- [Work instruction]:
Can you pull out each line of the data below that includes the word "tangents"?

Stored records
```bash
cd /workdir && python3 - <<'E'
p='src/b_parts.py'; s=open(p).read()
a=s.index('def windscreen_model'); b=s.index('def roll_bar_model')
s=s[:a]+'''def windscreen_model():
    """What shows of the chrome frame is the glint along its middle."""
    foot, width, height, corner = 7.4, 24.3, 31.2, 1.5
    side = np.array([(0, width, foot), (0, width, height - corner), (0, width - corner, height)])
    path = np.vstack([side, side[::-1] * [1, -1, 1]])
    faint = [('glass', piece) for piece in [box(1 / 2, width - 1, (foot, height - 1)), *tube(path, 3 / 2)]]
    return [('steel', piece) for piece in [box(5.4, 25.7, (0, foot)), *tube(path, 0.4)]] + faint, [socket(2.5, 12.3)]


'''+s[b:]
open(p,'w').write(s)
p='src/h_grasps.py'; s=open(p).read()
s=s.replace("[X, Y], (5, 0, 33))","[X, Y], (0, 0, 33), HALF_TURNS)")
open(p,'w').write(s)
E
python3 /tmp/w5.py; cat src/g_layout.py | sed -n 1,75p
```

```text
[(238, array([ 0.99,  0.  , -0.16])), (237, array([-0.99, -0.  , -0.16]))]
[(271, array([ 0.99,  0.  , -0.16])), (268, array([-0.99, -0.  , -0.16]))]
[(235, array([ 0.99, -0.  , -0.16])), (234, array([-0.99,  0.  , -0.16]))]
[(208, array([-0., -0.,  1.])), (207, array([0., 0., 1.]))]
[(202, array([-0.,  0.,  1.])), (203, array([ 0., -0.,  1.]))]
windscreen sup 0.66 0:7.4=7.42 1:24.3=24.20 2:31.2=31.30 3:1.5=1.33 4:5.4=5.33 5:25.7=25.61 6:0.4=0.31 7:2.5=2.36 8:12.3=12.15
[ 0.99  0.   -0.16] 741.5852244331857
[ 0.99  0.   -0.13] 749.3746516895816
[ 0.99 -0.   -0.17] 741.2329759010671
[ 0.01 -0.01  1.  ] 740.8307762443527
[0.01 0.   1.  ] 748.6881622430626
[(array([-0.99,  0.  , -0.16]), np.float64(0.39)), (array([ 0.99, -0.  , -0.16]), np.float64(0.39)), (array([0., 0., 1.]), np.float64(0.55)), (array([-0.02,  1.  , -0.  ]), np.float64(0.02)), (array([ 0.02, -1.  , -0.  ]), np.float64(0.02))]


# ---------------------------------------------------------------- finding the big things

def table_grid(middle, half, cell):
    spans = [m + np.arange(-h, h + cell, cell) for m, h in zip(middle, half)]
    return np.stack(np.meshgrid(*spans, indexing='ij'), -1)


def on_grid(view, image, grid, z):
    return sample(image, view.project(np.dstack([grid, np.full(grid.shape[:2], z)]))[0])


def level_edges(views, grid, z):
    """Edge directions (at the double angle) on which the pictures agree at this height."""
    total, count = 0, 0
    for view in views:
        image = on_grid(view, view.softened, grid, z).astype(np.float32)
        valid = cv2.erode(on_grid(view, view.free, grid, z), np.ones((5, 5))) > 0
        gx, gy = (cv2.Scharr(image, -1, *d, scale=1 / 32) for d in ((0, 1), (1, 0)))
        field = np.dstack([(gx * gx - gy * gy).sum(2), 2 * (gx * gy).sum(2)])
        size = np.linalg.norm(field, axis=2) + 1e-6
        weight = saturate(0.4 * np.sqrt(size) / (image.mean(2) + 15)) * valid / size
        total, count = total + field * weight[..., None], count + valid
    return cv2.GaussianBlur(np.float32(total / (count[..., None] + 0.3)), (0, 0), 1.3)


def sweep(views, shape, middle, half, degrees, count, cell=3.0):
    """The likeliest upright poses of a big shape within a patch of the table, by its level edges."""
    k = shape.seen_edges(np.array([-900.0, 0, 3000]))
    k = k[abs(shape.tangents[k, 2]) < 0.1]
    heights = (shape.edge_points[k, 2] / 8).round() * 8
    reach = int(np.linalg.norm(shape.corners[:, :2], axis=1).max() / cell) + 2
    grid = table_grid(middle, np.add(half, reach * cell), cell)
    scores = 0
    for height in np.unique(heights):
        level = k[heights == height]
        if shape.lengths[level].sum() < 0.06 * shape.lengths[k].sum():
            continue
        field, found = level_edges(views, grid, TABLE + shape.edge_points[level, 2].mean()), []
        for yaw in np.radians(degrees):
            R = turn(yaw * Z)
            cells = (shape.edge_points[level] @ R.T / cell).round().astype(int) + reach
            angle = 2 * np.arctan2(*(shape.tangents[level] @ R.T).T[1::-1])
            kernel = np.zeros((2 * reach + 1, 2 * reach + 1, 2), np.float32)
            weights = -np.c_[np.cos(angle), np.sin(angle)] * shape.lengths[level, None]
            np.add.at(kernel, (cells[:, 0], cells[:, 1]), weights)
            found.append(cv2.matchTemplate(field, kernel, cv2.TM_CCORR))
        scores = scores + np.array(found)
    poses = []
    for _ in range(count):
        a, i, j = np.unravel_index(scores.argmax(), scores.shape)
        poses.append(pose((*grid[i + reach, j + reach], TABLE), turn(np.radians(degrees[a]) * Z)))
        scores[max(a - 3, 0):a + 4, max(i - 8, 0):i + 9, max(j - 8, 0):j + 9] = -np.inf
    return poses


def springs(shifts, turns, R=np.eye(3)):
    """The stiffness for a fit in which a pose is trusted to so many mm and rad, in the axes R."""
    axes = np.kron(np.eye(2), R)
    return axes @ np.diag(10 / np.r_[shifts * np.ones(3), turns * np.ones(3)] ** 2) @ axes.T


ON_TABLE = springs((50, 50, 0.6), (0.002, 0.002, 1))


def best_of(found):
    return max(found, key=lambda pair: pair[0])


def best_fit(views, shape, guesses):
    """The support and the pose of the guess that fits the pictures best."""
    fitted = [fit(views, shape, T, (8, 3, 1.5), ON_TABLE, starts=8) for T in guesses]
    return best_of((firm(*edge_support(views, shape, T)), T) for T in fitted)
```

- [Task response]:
    k = k[abs(shape.tangents[k, 2]) < 0.1]
            angle = 2 * np.arctan2(*(shape.tangents[level] @ R.T).T[1::-1])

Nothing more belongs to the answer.